At night, I would run my fingers up and down it to look for breaks and I’d notice the concave of it, something inside me had sunk.
Everything around my heart had tightened and everything precious was at stake again.
The sternum is where you put someone’s ear when you want them to hear your heart, where we hold babies to sleep, the universal place we point when we identify ourselves. When it aches, it is relational, developmental pain.
In this period of grief, my worry stone is back. I do chest openers and deep breathing and show it patience, but it is heavy, often heavier than me. The lonely is back. When I focus on how dense the stone is, I sink through the couch.

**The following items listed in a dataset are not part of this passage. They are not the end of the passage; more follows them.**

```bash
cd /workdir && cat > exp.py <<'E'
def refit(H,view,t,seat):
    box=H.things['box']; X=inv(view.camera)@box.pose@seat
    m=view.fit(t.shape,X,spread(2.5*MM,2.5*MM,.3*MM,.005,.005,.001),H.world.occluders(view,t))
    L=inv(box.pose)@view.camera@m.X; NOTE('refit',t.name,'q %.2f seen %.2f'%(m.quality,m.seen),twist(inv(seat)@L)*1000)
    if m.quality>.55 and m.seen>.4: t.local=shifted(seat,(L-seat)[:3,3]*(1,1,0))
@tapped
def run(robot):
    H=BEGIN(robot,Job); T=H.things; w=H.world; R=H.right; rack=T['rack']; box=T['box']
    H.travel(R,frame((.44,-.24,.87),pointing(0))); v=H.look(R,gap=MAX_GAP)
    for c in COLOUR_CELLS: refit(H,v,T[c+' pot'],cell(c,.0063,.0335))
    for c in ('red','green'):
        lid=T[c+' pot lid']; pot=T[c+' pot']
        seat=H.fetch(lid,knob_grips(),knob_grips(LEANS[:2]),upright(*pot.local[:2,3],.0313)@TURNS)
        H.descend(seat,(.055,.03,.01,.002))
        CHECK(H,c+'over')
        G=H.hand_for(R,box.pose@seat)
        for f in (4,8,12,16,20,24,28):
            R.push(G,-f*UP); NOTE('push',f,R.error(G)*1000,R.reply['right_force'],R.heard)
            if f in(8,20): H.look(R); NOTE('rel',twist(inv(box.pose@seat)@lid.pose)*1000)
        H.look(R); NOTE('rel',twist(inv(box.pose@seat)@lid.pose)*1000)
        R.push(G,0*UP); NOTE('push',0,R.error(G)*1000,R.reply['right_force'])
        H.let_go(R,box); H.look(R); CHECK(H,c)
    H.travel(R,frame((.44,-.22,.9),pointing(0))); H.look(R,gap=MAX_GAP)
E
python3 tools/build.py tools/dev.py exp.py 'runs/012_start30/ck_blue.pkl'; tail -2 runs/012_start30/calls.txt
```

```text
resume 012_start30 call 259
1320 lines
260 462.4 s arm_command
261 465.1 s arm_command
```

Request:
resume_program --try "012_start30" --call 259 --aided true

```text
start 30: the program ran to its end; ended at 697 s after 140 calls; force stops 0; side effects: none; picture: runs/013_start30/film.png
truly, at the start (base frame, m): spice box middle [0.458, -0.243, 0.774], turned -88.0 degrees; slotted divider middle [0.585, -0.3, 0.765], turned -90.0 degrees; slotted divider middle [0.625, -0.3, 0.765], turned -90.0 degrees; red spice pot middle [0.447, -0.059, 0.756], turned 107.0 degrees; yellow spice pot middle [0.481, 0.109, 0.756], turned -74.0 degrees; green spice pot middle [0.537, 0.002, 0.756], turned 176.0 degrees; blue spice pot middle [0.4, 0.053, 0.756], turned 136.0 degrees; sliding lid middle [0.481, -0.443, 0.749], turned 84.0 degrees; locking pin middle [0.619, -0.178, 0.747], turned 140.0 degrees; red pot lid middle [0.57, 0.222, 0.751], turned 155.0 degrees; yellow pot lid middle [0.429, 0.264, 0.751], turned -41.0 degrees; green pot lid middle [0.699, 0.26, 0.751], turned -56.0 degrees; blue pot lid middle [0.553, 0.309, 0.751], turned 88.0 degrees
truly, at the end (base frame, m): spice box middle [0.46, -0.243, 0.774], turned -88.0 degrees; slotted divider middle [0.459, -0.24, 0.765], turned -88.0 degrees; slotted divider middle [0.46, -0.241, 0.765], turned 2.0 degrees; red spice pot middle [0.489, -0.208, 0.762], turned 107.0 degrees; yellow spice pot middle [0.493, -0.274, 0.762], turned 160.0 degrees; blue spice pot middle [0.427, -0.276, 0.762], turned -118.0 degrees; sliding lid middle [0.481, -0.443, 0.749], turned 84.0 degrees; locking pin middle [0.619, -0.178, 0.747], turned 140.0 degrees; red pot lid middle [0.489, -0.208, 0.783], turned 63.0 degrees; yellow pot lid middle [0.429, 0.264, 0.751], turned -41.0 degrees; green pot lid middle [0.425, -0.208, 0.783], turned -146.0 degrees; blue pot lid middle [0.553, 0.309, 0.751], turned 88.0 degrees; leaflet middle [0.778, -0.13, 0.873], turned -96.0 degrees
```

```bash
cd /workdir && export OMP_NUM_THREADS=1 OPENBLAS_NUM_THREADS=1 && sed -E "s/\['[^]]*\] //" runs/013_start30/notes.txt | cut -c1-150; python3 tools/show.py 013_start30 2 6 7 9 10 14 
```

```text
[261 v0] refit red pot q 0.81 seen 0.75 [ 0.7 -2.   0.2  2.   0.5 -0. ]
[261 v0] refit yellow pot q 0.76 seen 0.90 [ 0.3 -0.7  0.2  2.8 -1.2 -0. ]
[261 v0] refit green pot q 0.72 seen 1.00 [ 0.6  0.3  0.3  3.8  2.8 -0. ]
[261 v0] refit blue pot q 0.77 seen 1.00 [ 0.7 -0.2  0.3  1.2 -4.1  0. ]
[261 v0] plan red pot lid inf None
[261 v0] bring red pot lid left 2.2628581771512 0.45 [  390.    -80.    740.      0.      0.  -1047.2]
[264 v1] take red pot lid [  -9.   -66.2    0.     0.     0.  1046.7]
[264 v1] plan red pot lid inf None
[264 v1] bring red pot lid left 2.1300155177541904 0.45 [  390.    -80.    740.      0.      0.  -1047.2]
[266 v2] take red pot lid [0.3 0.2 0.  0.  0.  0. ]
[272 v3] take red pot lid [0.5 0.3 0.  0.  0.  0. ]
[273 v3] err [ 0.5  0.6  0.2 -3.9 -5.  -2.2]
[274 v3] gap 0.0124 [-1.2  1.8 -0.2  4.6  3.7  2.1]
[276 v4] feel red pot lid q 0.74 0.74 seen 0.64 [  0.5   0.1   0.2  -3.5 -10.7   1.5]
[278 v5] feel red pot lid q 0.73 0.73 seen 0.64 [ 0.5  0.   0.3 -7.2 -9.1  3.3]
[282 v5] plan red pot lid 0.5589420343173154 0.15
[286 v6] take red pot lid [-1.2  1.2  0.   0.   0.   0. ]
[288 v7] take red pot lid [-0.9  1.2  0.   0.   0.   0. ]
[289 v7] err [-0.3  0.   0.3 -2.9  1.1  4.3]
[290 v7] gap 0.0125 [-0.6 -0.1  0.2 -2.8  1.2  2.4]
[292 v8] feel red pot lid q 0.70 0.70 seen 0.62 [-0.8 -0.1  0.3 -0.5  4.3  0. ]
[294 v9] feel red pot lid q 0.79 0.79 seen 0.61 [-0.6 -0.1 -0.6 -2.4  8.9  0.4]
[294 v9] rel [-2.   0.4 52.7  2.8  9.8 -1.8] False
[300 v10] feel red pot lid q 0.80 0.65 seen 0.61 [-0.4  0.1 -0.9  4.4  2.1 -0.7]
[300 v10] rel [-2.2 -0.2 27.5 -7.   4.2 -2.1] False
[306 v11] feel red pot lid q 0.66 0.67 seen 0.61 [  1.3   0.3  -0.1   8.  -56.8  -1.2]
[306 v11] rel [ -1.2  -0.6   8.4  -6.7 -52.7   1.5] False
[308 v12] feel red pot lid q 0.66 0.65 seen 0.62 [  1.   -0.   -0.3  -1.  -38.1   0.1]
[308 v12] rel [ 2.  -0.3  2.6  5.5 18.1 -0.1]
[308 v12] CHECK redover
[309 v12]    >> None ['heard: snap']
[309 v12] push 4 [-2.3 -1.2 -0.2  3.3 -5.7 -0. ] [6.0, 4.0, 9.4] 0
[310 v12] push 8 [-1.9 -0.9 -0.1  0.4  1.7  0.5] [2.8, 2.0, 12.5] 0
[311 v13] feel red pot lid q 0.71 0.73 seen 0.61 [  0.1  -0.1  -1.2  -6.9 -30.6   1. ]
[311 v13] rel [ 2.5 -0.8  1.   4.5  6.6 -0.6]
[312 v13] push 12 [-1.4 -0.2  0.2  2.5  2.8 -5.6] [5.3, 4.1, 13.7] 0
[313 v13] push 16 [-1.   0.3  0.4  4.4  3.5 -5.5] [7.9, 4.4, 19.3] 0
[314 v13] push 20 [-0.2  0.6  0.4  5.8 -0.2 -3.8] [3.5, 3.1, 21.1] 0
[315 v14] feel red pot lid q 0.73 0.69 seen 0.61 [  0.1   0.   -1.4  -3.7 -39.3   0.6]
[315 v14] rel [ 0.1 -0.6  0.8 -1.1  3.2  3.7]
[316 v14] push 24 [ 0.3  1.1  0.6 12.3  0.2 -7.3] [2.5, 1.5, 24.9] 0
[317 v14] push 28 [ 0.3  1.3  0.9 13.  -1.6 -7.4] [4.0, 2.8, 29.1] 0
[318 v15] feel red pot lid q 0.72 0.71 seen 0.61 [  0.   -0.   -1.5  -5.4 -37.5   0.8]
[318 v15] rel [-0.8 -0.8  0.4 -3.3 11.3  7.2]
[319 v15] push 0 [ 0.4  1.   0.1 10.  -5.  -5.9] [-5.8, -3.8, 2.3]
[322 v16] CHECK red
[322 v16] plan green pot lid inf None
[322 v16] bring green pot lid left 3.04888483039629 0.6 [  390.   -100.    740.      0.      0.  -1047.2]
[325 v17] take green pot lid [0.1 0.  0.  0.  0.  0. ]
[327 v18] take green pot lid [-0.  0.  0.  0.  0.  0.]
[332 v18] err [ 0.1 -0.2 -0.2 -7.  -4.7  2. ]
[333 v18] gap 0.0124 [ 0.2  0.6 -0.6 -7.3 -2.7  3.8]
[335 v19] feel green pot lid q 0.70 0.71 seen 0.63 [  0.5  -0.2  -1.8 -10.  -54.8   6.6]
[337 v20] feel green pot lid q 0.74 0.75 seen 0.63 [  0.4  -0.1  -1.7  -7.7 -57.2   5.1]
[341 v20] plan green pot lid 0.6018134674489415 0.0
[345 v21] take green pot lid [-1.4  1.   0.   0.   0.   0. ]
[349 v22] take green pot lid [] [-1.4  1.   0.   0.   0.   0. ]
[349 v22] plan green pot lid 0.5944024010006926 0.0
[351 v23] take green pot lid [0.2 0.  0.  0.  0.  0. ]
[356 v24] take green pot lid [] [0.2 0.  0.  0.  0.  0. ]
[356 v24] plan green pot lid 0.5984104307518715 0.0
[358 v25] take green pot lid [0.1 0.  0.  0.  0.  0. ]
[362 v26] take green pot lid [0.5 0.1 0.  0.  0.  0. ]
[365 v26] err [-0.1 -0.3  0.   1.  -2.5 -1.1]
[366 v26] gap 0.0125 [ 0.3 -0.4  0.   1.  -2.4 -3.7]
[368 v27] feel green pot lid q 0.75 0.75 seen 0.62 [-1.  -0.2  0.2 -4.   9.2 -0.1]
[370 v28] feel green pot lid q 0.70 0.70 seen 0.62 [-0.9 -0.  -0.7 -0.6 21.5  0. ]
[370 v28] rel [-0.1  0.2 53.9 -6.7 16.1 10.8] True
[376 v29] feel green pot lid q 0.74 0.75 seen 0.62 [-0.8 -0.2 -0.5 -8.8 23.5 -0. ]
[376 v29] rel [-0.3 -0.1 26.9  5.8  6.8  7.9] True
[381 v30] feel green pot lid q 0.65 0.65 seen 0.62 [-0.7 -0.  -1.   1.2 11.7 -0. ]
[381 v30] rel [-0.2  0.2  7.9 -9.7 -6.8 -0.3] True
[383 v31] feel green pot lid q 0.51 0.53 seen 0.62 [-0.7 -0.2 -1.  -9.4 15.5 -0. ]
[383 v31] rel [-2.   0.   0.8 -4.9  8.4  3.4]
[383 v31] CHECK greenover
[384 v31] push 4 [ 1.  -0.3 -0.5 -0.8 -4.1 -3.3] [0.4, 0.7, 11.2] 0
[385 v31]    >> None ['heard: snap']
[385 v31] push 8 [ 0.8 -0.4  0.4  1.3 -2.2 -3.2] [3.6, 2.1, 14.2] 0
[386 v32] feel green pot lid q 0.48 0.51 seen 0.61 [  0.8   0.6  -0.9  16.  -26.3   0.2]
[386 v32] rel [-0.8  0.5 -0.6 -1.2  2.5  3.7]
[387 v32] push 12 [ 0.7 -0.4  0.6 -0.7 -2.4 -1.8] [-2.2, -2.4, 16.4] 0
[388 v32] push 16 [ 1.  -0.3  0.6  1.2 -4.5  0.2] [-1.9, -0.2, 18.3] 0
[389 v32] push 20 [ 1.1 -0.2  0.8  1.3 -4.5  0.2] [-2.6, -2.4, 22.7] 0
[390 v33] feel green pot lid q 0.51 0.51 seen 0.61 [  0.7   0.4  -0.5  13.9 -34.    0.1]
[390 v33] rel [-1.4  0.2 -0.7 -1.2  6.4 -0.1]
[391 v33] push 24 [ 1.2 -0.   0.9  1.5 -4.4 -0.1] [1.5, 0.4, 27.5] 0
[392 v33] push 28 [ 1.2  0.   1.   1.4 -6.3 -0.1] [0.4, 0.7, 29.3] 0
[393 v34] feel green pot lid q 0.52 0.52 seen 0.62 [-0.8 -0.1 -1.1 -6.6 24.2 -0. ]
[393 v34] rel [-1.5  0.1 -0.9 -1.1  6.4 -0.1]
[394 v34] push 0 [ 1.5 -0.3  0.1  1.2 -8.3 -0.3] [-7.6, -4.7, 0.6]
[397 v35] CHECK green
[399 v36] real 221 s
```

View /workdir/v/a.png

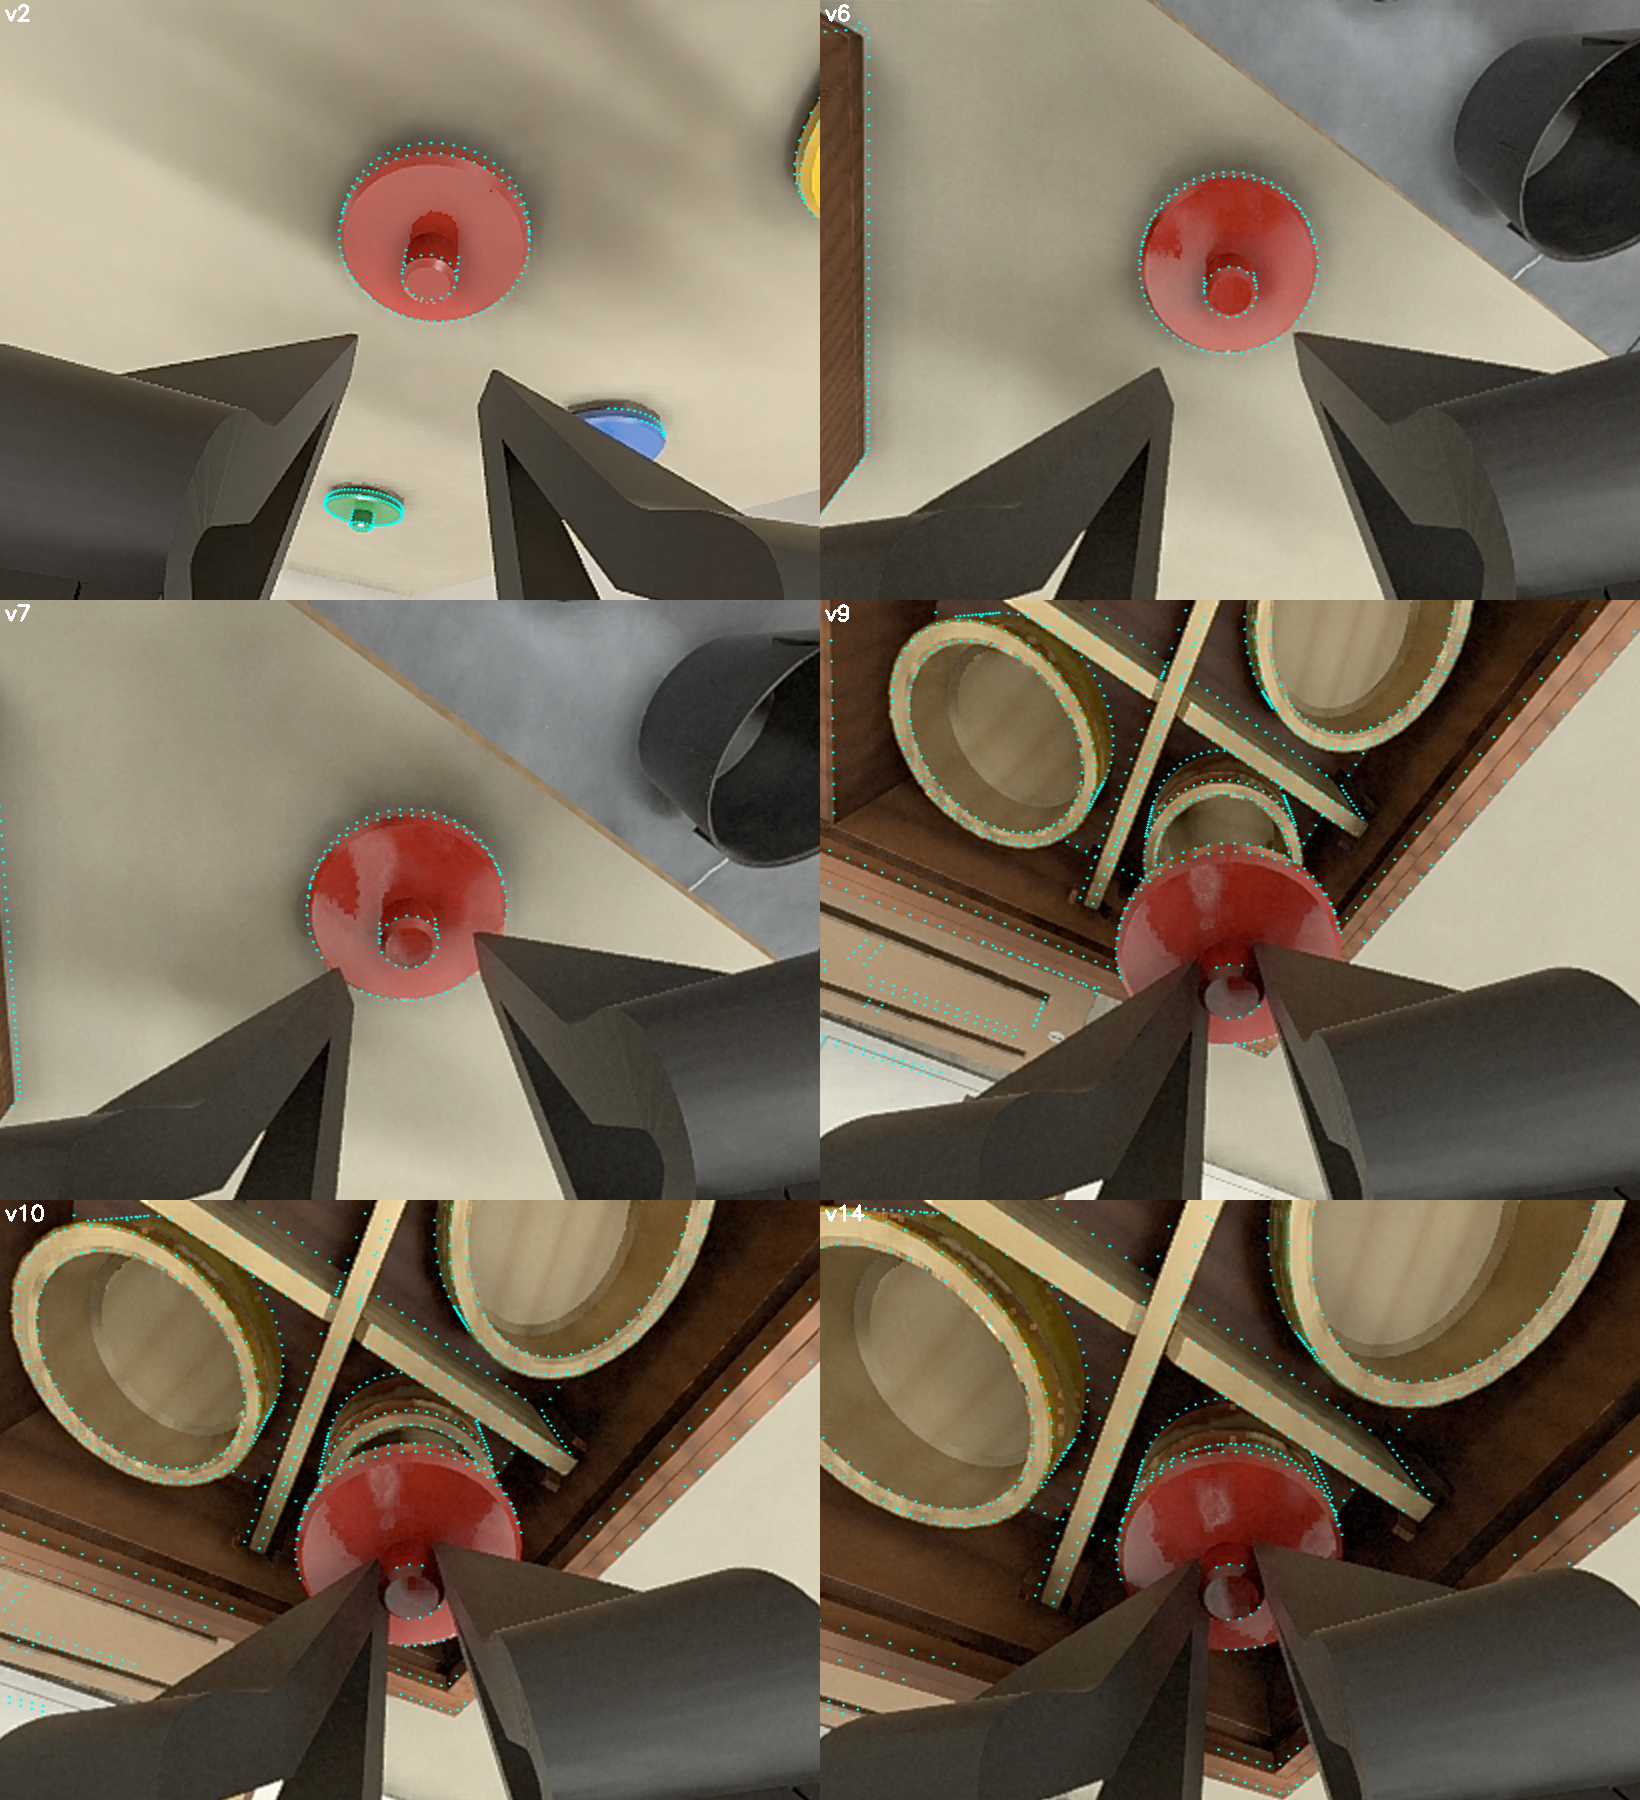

Text messages go unread, plants droop, the ceiling is diagonal.
It is a weight that can only come from overriding the self with extraordinary precision, bit by bit.
It digests emotional aloneness in the way language and cognition cannot. Or would not.
The heart knows when it is straining to hold itself and someone else. It knows when the relationship is asymmetrical. The sternum just hurts harder to protect the private suffering of a shared problem.
The stone asks for pause while the mind waits to integrate what the body knows.
It is an embodied refusal to disappear, to remain silent, to stray from self. A retaliation against self-erasure. I am here.
What does it mean if the things we hold can’t hold us?
I can’t rush it, I can’t outrun it, it desperately wants me to notice how alone I felt. It has dutifully recorded every atom of relational loneliness in a way only a loving heart knows how.
I’m not sure what’s next, my worry stone is back.